Маруа помолчал, его глаза загорелись.
– Теперь я этим не очень горжусь. Я должен был либо отнестись к ней со всем уважением, либо вообще отказаться от выставки. Но я был молод, и мне еще многому предстояло научиться. – Он вздохнул. – В тот вечер на вернисаже я впервые увидел ее работы. Вошел в зал и увидел, что все столпились в том уголке. Можете сами предположить, что случилось.
– Все ее работы были проданы, – сказал Гамаш.
Маруа кивнул:
– Все до одной, включая и те, что были у нее дома. Люди покупали их, даже не видя. За некоторые даже шла торговля – покупатели повышали ставки. Мой клиент был талантливым художником. Но его жена оказалась еще талантливее. Гораздо талантливее. Это было поразительное открытие. Настоящее ухо Ван Гога.
– Pardon? – спросил Гамаш. – Что?
– И что сделал старик? – вмешался Кастонге, которого увлекла эта история. – Он, наверно, был в ярости.

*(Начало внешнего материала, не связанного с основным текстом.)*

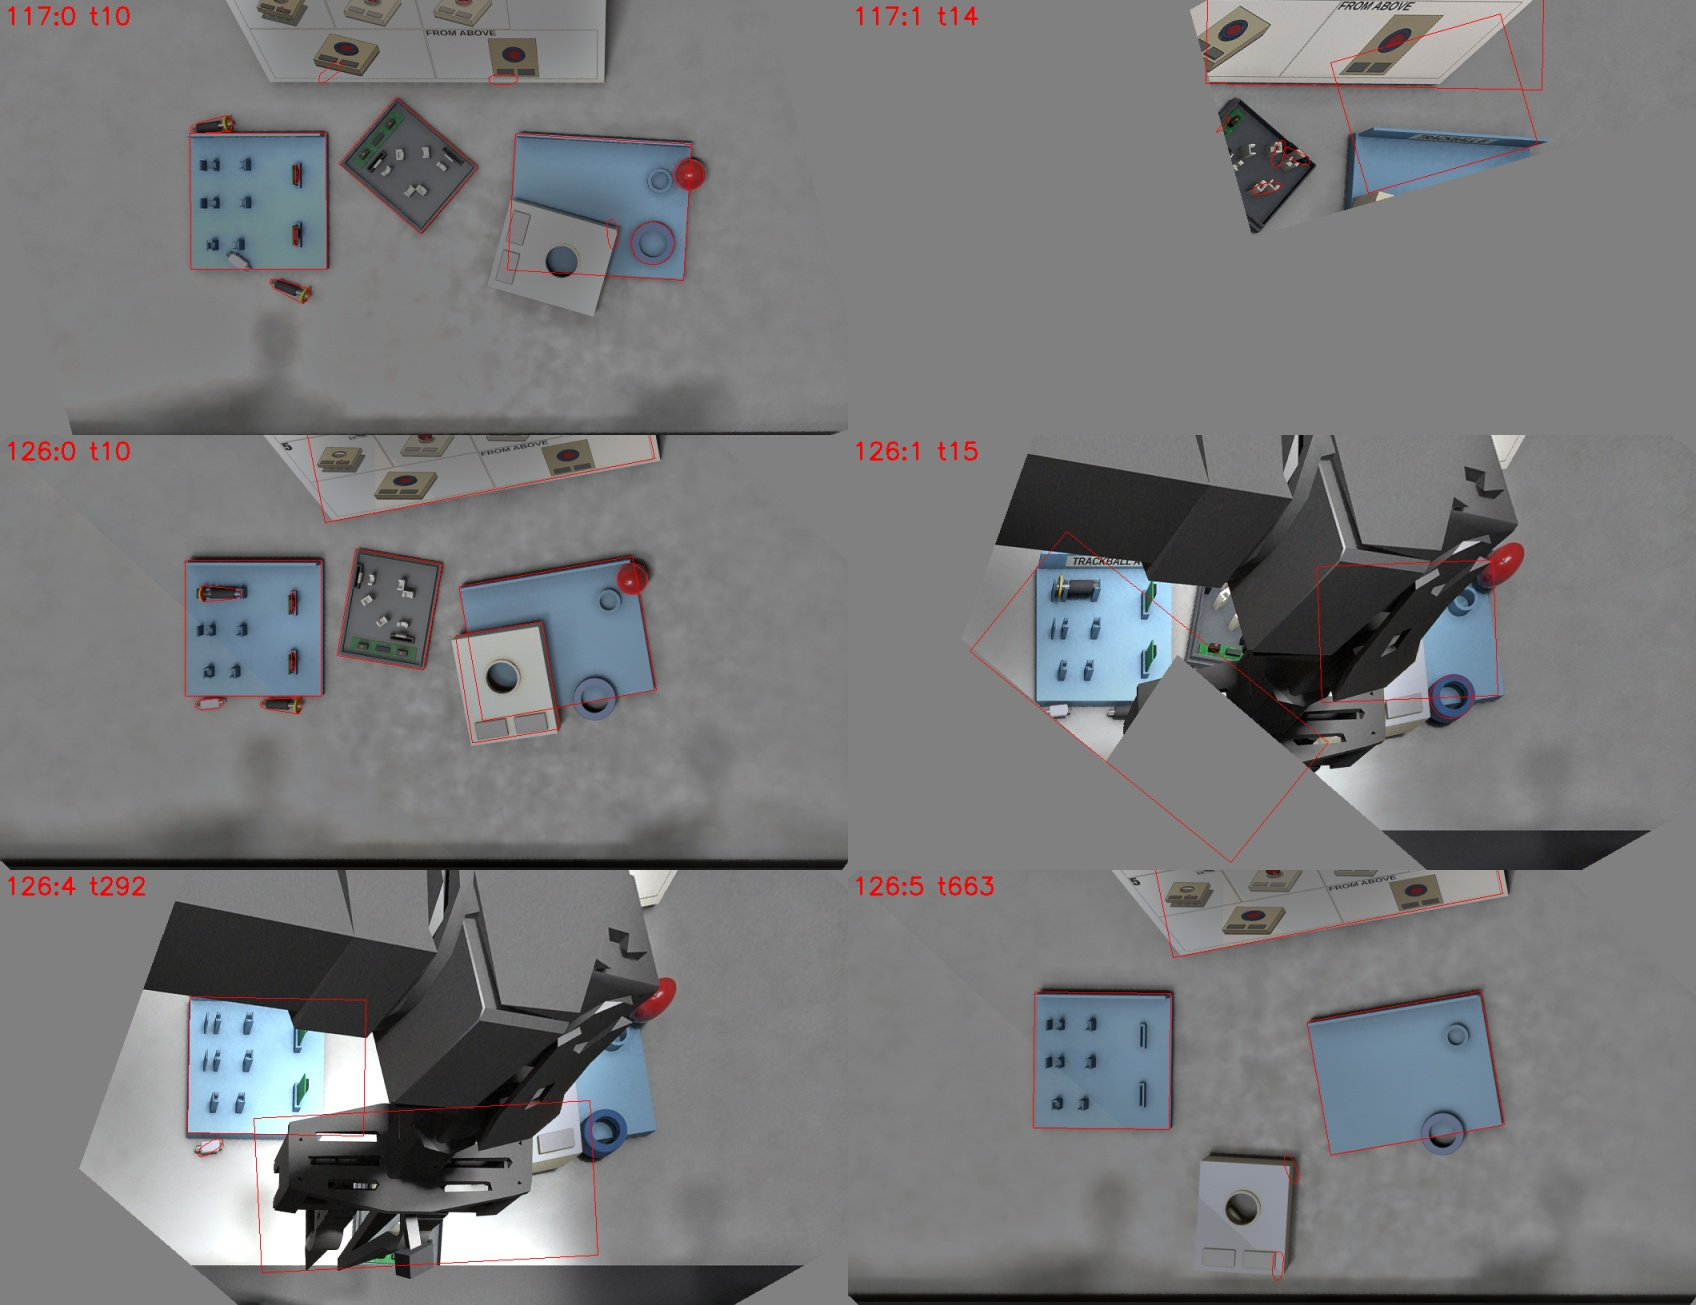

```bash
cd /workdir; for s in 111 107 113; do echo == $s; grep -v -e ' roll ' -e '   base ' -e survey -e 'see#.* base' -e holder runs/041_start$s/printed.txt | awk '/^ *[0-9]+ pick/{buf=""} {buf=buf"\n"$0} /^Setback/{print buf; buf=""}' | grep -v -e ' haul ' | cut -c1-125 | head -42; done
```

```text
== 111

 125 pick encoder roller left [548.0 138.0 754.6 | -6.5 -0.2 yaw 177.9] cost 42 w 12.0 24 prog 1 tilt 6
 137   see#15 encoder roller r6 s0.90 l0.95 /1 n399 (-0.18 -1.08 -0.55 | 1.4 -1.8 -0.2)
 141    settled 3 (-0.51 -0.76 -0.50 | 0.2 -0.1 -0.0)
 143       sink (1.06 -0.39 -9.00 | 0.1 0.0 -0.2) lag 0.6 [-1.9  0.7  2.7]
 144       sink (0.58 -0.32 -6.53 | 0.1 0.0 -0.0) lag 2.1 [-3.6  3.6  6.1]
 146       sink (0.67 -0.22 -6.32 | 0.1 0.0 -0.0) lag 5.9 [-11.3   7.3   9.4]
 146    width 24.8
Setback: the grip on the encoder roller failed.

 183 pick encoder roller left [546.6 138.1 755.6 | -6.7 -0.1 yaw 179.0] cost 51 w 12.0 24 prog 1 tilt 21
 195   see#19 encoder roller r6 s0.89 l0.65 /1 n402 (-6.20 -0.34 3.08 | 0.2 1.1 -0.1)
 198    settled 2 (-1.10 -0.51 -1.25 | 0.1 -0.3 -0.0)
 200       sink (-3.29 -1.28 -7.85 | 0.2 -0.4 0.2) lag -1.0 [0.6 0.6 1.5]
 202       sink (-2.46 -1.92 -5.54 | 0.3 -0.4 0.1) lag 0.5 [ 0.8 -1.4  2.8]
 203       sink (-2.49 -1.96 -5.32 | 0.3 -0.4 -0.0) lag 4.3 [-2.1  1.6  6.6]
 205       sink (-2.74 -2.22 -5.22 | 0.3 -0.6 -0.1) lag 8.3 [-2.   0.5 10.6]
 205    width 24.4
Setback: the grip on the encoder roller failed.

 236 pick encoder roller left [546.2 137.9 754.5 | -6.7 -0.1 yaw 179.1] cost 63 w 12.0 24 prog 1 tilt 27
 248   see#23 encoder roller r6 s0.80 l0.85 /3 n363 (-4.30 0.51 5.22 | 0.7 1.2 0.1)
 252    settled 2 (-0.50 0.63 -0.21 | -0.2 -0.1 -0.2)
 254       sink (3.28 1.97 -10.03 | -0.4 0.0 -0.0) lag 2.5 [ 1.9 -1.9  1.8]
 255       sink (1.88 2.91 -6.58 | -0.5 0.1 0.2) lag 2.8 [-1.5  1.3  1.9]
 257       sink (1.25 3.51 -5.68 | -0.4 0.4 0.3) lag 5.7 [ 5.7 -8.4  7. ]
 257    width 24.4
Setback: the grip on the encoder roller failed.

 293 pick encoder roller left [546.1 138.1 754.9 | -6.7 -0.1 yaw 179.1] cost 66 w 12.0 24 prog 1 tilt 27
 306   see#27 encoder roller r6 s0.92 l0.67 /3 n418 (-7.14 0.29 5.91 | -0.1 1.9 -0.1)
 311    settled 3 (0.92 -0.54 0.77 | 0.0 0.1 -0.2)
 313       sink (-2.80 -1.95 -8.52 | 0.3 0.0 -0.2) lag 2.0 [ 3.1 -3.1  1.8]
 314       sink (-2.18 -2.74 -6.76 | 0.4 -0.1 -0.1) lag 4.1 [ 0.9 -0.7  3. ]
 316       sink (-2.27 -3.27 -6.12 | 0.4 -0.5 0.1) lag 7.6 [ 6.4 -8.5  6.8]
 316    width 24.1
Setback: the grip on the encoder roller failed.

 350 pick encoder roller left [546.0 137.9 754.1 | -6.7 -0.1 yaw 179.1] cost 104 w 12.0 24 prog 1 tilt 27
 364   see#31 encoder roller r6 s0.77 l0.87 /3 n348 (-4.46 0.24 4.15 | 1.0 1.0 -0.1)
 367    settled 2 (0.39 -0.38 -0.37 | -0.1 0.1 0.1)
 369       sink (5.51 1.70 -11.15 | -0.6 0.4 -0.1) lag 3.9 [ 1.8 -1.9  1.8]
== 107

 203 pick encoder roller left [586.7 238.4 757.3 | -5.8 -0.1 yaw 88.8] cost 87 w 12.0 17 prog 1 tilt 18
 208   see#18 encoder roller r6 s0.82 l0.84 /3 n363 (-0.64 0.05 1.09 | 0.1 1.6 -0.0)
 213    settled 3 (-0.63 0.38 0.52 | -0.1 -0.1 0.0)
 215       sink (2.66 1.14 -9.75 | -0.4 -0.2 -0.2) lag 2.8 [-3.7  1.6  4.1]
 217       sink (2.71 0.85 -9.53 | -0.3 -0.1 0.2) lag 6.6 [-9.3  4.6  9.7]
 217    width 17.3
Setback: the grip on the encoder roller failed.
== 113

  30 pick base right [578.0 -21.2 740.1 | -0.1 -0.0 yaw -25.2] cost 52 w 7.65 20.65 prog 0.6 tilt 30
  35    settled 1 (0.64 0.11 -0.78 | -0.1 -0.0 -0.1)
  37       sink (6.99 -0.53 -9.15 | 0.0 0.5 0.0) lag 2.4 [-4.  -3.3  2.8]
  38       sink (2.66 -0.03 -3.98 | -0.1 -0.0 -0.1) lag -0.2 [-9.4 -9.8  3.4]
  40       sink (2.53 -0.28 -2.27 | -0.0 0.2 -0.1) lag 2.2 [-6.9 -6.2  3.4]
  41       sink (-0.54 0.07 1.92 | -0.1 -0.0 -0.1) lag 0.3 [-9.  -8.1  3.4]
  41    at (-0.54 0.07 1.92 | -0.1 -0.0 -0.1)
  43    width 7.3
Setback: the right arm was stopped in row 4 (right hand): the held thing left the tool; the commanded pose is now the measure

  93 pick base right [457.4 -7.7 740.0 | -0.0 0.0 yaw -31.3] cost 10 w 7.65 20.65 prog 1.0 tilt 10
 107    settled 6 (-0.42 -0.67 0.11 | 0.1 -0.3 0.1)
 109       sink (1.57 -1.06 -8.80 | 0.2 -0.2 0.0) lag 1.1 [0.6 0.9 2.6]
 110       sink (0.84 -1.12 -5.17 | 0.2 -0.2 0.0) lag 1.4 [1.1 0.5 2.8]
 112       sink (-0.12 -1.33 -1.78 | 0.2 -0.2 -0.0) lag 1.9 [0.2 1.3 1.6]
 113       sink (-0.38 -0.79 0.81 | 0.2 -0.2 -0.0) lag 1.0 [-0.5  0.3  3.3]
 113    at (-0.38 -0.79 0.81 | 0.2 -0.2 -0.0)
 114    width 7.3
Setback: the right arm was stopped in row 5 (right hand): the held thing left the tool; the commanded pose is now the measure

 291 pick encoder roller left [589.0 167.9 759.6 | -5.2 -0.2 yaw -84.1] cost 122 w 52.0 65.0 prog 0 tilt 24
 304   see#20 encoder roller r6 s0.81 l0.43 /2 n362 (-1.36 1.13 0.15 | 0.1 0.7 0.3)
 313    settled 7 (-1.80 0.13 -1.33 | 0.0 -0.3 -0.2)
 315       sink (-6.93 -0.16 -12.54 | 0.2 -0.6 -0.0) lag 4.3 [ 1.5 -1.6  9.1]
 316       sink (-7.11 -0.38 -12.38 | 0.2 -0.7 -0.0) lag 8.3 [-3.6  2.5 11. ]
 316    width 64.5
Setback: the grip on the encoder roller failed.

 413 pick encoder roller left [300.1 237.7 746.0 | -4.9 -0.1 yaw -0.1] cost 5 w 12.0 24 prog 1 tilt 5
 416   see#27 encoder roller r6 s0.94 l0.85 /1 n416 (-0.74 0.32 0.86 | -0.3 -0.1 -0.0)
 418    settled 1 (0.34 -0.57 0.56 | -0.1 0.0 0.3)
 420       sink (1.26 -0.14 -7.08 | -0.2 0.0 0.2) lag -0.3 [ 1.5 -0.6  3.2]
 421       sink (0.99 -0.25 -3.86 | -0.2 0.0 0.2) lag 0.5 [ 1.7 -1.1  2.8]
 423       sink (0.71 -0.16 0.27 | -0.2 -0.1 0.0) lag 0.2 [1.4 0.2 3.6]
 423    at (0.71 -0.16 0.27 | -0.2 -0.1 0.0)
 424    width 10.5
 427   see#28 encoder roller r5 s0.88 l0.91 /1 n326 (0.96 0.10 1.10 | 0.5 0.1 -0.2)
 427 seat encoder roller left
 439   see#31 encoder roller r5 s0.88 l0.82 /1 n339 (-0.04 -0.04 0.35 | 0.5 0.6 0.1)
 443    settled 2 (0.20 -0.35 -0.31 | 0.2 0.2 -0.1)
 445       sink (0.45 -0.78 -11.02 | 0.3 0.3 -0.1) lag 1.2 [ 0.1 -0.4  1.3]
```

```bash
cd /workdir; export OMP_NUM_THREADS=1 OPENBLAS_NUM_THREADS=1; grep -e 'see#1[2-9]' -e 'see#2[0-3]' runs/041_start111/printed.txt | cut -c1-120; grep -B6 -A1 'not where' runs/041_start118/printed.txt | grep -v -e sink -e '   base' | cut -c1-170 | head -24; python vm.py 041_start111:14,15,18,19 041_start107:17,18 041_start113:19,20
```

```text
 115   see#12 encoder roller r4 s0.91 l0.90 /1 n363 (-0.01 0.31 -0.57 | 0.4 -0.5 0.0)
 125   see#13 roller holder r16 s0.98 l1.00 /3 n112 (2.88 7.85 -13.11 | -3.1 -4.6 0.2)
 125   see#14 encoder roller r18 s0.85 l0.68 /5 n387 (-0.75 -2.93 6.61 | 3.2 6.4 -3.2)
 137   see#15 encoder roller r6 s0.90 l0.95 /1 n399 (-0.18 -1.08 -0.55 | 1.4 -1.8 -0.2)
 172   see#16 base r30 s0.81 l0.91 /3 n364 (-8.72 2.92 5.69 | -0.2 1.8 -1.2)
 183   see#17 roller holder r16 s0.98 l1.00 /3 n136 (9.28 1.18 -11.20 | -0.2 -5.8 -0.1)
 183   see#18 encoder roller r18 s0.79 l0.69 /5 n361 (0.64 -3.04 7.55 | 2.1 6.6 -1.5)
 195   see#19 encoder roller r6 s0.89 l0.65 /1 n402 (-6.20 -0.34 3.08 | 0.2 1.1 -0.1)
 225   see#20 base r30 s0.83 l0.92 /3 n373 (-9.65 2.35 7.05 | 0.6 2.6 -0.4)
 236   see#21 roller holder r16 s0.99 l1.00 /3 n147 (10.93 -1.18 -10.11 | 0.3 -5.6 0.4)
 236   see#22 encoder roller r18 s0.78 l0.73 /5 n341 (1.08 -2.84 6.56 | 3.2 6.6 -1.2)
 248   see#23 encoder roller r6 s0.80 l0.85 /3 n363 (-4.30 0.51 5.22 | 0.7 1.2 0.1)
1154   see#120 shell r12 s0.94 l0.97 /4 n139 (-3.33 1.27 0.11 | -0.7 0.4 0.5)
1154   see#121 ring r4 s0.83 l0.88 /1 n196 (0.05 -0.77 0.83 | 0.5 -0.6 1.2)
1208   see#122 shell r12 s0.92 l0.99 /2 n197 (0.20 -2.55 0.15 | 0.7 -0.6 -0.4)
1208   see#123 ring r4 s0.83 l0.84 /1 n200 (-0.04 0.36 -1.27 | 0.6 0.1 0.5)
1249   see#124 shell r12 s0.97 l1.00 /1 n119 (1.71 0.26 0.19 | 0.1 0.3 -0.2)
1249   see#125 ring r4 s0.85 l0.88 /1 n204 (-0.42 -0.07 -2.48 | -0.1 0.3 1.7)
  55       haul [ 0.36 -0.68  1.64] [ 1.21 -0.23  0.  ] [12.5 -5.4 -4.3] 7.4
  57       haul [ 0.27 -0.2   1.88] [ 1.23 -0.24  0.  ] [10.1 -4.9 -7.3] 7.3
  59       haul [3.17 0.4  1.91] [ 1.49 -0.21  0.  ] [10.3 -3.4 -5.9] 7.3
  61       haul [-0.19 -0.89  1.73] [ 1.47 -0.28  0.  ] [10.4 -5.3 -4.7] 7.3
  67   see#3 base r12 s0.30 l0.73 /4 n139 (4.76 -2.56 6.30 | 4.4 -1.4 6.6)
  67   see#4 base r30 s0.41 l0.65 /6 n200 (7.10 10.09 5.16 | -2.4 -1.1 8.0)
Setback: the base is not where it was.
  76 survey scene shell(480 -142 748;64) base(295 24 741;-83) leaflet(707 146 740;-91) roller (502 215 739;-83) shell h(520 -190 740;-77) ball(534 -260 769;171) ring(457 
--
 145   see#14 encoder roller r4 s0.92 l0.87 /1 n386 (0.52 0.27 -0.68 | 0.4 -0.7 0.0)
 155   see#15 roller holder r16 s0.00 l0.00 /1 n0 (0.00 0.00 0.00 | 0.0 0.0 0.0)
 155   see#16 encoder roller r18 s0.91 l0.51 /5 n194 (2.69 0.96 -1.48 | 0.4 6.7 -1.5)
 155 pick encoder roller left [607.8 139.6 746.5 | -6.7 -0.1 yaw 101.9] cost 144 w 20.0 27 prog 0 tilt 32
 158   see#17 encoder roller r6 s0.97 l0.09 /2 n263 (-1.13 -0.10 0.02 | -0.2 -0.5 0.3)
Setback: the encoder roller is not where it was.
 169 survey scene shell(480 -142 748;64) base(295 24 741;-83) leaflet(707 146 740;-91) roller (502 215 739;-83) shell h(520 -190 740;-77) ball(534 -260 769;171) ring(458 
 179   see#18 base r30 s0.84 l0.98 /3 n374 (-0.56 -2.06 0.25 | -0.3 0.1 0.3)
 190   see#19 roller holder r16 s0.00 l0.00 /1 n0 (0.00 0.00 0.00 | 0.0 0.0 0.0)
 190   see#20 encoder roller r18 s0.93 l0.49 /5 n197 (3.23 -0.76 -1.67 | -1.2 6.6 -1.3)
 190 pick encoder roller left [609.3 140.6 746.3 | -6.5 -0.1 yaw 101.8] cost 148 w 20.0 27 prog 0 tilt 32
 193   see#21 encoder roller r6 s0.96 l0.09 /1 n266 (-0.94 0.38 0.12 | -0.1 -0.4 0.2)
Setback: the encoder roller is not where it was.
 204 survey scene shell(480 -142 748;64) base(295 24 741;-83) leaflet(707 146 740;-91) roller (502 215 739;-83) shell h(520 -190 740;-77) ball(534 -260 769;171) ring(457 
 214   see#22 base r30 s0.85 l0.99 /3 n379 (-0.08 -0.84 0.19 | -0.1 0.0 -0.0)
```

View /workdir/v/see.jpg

– Нет. Он был душевным человеком. Научил меня снисходительности. И сам был снисходительным. Но вот чего я никогда не забуду, так это реакции его жены. – Он помолчал секунду, явно видя перед собой тех двух пожилых художников. – Она оставила кисть. Не только больше никогда не выставлялась, но и не написала ни одной картины. Она видела, какую боль причинила ему, хотя он хорошо скрывал свои чувства. Для нее его счастье было важнее собственного. Важнее ее искусства.
Старший инспектор Гамаш знал, что этот рассказ должен был прозвучать как история любви. Самопожертвования, бескорыстия. Но для него это прозвучало как трагедия.
– И поэтому вы здесь? – спросил Гамаш.
Маруа кивнул:
– Я боюсь.
– Чего вы боитесь? – спросил Кастонге, опять потерявший нить.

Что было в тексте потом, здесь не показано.